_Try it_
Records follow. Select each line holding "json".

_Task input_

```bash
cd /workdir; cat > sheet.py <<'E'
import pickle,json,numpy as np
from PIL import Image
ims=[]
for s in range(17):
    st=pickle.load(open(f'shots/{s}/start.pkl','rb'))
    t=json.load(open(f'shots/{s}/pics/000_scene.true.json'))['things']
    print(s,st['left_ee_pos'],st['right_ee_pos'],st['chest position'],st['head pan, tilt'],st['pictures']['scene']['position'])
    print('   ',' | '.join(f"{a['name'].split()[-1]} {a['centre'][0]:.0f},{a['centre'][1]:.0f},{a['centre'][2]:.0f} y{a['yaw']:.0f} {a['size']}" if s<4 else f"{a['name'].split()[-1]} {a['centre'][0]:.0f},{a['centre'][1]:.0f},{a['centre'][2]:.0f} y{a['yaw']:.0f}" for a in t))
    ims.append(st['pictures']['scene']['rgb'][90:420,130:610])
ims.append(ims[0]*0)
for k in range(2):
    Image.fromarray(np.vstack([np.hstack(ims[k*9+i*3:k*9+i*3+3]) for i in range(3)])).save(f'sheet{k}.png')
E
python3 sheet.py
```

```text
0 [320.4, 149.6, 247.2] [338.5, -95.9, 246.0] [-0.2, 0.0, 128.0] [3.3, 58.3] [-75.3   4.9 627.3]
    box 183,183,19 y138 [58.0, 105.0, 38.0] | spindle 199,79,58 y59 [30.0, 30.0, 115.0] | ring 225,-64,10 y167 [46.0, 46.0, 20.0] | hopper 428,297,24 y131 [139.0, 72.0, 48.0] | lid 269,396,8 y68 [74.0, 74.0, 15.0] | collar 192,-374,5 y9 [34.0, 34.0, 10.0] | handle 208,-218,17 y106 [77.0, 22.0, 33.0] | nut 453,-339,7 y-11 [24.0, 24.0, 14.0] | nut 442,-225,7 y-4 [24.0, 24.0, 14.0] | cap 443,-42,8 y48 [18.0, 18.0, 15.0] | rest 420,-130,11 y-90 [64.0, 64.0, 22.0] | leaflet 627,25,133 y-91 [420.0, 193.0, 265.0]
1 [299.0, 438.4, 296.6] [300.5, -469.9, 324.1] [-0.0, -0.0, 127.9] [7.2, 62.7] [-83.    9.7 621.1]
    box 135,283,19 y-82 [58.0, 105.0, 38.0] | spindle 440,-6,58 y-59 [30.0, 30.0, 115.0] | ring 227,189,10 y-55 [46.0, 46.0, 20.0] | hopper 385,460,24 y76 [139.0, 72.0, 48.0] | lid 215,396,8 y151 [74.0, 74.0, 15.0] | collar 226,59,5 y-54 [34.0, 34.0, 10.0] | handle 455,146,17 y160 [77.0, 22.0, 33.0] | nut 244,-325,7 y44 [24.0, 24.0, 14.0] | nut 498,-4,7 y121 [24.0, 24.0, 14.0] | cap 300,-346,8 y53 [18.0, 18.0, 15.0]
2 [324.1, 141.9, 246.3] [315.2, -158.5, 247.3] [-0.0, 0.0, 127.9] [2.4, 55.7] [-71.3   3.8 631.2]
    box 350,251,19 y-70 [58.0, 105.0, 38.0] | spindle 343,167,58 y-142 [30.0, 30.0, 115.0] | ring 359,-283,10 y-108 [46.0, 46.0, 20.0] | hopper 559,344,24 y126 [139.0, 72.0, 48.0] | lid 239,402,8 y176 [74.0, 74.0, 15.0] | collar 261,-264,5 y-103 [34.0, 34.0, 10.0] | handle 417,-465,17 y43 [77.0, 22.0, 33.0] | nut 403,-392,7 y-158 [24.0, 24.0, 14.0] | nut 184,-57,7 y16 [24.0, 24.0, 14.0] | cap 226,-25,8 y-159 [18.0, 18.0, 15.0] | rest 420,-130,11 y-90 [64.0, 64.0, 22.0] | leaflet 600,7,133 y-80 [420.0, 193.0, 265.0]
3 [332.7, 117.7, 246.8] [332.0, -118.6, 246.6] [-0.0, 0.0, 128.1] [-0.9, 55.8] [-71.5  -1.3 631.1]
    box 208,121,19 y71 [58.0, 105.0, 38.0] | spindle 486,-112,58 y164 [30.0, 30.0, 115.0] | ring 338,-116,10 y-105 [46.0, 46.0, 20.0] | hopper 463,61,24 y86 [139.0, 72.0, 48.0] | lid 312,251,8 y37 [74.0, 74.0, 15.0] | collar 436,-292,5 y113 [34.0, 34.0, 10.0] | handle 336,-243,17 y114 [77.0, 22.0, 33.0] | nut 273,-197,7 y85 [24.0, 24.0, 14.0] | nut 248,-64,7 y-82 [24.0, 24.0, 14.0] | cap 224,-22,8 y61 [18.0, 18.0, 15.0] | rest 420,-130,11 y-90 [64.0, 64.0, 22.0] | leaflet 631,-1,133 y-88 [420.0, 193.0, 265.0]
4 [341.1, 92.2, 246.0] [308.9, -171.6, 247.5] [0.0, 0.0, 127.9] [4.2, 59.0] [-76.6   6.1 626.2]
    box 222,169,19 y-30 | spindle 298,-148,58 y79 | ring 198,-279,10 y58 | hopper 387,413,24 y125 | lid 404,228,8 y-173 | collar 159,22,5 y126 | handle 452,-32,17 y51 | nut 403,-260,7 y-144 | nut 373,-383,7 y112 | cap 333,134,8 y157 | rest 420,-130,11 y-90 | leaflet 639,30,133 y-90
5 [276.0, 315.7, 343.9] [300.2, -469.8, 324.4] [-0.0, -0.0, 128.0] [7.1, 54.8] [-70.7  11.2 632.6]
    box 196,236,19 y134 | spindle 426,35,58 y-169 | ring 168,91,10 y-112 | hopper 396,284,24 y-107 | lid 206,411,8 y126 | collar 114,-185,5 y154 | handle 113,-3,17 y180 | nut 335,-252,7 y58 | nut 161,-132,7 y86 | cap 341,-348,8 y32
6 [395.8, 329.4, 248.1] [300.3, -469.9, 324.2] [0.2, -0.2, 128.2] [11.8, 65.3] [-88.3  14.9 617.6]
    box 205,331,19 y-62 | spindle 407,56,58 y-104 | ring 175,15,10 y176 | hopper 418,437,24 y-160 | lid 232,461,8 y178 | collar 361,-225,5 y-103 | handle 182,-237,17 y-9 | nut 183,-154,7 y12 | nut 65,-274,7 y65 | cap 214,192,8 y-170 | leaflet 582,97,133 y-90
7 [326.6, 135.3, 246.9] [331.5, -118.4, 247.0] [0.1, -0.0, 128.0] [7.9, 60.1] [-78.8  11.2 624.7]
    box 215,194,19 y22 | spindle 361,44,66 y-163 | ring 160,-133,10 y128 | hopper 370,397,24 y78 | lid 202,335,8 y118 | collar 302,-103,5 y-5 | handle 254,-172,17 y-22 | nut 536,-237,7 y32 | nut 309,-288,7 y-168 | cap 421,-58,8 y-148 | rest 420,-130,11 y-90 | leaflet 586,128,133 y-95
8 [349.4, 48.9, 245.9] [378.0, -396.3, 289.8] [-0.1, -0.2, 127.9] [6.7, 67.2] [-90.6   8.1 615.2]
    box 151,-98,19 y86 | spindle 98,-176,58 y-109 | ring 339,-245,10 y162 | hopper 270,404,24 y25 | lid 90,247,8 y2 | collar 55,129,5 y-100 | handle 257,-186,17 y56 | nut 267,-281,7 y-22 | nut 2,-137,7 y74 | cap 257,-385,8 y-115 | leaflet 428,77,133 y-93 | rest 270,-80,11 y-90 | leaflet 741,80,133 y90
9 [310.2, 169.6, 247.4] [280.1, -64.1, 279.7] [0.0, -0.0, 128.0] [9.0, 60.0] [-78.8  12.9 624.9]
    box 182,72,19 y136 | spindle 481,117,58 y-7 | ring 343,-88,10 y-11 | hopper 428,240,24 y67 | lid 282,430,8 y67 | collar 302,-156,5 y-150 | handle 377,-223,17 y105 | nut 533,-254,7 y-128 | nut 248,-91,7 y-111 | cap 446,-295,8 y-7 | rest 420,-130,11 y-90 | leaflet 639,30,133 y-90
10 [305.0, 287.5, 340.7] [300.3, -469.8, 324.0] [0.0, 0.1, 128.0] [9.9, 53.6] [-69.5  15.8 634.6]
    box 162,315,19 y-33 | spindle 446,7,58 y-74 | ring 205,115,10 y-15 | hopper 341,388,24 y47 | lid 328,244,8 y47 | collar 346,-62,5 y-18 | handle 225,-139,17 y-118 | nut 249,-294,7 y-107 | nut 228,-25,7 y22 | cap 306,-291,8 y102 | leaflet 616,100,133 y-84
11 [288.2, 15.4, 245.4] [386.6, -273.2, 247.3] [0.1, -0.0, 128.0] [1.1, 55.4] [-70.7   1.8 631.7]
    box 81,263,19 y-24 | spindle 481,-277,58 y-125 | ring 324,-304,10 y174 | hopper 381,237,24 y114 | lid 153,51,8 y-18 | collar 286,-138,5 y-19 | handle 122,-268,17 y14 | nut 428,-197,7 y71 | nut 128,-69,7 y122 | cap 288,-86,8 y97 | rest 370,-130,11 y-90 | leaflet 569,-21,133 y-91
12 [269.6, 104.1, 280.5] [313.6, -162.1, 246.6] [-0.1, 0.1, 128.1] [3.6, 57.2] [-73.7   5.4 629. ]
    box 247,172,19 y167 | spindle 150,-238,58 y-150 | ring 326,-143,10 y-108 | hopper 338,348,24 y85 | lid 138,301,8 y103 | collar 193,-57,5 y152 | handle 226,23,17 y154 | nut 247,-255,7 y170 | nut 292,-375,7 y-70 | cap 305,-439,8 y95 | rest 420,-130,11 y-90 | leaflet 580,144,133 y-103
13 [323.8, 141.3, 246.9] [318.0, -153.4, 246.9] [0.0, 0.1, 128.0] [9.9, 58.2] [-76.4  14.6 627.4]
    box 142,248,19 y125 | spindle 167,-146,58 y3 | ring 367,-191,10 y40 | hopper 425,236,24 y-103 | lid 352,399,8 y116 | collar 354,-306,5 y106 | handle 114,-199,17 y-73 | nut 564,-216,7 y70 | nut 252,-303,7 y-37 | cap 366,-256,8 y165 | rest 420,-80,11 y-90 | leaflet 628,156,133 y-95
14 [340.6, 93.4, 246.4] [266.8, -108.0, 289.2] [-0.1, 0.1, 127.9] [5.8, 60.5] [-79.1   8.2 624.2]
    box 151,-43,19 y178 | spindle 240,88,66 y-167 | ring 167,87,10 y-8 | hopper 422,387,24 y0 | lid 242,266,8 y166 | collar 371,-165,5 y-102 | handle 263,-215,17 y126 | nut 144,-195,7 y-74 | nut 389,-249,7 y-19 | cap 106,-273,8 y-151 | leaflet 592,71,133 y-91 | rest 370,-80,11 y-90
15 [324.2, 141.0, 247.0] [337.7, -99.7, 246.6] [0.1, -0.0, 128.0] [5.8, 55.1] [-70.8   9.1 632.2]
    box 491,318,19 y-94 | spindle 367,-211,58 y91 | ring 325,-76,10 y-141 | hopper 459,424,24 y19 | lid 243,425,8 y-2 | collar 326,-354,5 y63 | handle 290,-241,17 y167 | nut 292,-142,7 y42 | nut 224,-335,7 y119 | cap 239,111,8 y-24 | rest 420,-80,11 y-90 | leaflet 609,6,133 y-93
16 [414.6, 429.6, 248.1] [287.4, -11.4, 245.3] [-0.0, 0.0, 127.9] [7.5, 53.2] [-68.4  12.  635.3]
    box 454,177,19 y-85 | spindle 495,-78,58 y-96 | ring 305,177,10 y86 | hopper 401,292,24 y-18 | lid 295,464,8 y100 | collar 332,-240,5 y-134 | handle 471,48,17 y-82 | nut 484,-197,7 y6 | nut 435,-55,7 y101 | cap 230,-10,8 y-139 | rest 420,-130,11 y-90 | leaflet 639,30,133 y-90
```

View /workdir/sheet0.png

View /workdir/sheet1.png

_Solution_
import pickle,json,numpy as np
    t=json.load(open(f'shots/{s}/pics/000_scene.true.json'))['things']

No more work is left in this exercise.